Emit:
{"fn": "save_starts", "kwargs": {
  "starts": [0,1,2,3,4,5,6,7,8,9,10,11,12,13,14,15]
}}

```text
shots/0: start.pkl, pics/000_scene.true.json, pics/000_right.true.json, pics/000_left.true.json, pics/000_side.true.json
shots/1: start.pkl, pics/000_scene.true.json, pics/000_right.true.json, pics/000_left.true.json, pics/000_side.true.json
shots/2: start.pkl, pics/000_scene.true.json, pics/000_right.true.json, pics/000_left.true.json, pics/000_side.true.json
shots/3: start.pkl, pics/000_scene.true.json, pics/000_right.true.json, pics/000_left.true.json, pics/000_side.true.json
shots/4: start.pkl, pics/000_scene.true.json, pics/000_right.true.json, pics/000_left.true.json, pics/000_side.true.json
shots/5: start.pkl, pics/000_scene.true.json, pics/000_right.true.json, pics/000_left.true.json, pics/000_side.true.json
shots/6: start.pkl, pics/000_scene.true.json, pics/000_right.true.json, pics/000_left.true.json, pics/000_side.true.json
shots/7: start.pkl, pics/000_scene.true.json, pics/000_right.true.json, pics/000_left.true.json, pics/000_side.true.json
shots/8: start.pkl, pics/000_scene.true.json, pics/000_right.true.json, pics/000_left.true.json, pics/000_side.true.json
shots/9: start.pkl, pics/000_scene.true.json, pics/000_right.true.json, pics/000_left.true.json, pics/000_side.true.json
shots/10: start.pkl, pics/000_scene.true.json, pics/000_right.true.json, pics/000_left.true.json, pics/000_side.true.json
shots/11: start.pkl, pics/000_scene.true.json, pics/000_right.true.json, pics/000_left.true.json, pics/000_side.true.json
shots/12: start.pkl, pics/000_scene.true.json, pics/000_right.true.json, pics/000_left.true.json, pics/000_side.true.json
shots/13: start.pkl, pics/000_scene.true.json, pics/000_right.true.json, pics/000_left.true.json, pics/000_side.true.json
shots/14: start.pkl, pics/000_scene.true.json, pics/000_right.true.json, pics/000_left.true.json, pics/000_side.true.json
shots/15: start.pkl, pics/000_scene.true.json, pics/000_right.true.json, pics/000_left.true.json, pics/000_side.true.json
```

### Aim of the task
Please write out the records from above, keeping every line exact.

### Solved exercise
Emit:
{"fn": "save_starts", "kwargs": {
  "starts": [0,1,2,3,4,5,6,7,8,9,10,11,12,13,14,15]
}}

```text
shots/0: start.pkl, pics/000_scene.true.json, pics/000_right.true.json, pics/000_left.true.json, pics/000_side.true.json
shots/1: start.pkl, pics/000_scene.true.json, pics/000_right.true.json, pics/000_left.true.json, pics/000_side.true.json
shots/2: start.pkl, pics/000_scene.true.json, pics/000_right.true.json, pics/000_left.true.json, pics/000_side.true.json
shots/3: start.pkl, pics/000_scene.true.json, pics/000_right.true.json, pics/000_left.true.json, pics/000_side.true.json
shots/4: start.pkl, pics/000_scene.true.json, pics/000_right.true.json, pics/000_left.true.json, pics/000_side.true.json
shots/5: start.pkl, pics/000_scene.true.json, pics/000_right.true.json, pics/000_left.true.json, pics/000_side.true.json
shots/6: start.pkl, pics/000_scene.true.json, pics/000_right.true.json, pics/000_left.true.json, pics/000_side.true.json
shots/7: start.pkl, pics/000_scene.true.json, pics/000_right.true.json, pics/000_left.true.json, pics/000_side.true.json
shots/8: start.pkl, pics/000_scene.true.json, pics/000_right.true.json, pics/000_left.true.json, pics/000_side.true.json
shots/9: start.pkl, pics/000_scene.true.json, pics/000_right.true.json, pics/000_left.true.json, pics/000_side.true.json
shots/10: start.pkl, pics/000_scene.true.json, pics/000_right.true.json, pics/000_left.true.json, pics/000_side.true.json
shots/11: start.pkl, pics/000_scene.true.json, pics/000_right.true.json, pics/000_left.true.json, pics/000_side.true.json
shots/12: start.pkl, pics/000_scene.true.json, pics/000_right.true.json, pics/000_left.true.json, pics/000_side.true.json
shots/13: start.pkl, pics/000_scene.true.json, pics/000_right.true.json, pics/000_left.true.json, pics/000_side.true.json
shots/14: start.pkl, pics/000_scene.true.json, pics/000_right.true.json, pics/000_left.true.json, pics/000_side.true.json
shots/15: start.pkl, pics/000_scene.true.json, pics/000_right.true.json, pics/000_left.true.json, pics/000_side.true.json
```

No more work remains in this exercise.